Este sábado 10 de septiembre en la localidad de Grande-Synthe, distrito de Dunkerque, sur de Francia, se llevará a cabo la Liberté Cup, un torneo de fútbol amateur cuyo principal objetivo es enviar un mensaje de solidaridad para cambiar la imagen de los refugiados que han formado los medios de comunicación a lo largo de los últimos años. Es decir, no se juntará dinero ni se hará caridad. La idea es que todos juntos jueguen un rato a la pelota. Así de simple y así de fuerte.

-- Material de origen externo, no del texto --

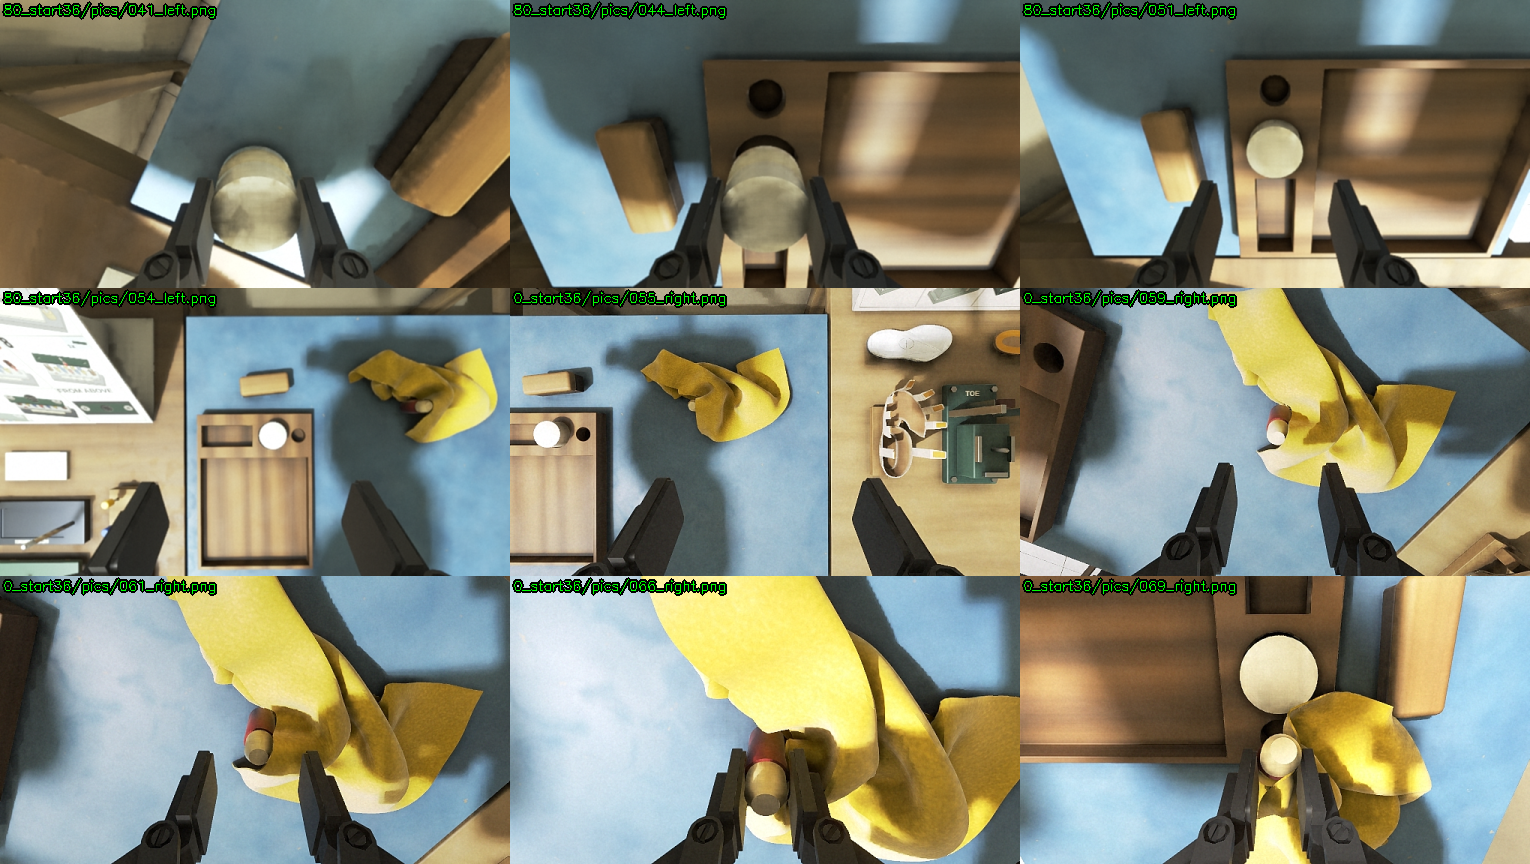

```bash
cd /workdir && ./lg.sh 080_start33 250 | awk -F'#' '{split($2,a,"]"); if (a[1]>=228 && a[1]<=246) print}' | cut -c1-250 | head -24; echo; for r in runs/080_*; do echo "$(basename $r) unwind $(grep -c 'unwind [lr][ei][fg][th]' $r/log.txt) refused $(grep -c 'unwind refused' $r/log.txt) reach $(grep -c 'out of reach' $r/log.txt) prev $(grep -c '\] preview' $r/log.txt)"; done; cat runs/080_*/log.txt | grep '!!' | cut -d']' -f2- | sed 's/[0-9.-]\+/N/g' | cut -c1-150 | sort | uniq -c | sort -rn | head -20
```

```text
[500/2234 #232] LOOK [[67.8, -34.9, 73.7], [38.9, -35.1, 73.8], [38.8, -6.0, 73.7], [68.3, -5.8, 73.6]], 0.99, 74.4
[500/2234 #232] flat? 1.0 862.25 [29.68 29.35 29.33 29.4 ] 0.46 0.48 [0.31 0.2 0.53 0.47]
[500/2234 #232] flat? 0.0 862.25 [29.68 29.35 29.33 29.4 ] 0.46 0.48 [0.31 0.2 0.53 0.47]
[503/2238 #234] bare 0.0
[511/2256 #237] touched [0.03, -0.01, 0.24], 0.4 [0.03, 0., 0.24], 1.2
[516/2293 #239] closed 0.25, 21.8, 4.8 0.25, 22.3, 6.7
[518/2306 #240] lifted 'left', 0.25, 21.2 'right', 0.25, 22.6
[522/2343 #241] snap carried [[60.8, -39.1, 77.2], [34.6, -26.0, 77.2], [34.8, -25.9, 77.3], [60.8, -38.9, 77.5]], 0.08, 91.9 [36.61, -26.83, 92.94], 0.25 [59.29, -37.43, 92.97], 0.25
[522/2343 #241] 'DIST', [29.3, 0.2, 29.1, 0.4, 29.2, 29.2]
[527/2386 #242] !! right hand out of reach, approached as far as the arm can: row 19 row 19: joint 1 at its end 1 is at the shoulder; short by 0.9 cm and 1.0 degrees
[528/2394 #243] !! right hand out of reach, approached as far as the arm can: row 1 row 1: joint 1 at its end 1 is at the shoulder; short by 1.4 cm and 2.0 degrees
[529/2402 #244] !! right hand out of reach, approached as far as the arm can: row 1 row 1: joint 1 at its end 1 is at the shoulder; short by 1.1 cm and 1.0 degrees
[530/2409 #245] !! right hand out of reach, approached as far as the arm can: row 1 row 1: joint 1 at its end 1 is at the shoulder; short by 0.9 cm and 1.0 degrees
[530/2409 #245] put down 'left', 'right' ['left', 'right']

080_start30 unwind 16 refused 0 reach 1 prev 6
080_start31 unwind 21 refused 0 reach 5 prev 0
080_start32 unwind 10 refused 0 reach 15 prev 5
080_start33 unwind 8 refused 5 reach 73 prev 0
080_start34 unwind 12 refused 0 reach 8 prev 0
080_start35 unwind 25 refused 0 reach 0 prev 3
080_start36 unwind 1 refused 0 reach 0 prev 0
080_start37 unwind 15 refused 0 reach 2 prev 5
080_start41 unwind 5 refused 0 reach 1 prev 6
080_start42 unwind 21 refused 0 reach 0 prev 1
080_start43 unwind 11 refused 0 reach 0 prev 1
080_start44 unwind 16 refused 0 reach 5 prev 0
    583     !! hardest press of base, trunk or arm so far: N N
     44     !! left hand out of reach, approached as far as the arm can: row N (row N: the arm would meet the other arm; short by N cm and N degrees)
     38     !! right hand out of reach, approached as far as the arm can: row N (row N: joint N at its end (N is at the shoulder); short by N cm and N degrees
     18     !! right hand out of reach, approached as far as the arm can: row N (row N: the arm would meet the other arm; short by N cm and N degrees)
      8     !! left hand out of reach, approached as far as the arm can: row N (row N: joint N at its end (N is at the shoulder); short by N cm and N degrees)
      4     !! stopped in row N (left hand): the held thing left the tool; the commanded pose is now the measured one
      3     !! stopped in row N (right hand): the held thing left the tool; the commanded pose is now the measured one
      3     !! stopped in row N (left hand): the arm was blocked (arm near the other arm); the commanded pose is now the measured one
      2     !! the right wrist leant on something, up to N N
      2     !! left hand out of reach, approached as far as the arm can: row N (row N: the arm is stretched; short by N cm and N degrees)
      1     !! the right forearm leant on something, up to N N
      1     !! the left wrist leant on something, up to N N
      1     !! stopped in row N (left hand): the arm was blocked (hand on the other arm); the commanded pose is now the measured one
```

Habrá equipos de toda Europa y todos contarán con al menos un refugiado en su plantel. “En la cancha, somos todos iguales”, es una de las premisas. Siete futbolistas por conjunto y una meta que va mucho más allá de los resultados deportivos.

Liberté Cup

“Entre todos buscarán un mensaje solidario, tratando de cambiar la forma en la que los refugiados son vistos por los medios de comunicación. De modo que ese mensaje sea más efectivo, los propios refugiados tomarán parte en el torneo formando diferentes equipos y con el objetivo de demostrar que sobre el terreno de juego somos todos iguales”, explicaron los organizadores, quienes le dan la misma importancia a todos aquellos que difundan o que participen del evento como hinchas que a los jugadores.

Por supuesto, no es el primer campeonato de este tipo. Hace algunos meses, en Sao Paulo se llevó a cabo la “Cup of Refugees”, un certamen organizado por refugiados que residen en Brasil. Togo, Angola, Congo, Siria y Burkina Faso, entre otros países, estuvieron representados en este torneo, que duró dos semanas y se llevó a cabo a pocos metros del estadio donde Argentina venció a Holanda en las semifinales de la última Copa del Mundo.

El propósito de la Liberté Cup va más allá. Tiene que ver con cómo es mostrada este problemática en los medios y luchar contra la discriminación. “El fútbol no tiene fronteras, juguemos”, reza el slogan de la Copa. Y Un Caño se suma a la iniciativa, porque el fútbol no es más que un instrumento de unión de los pueblos.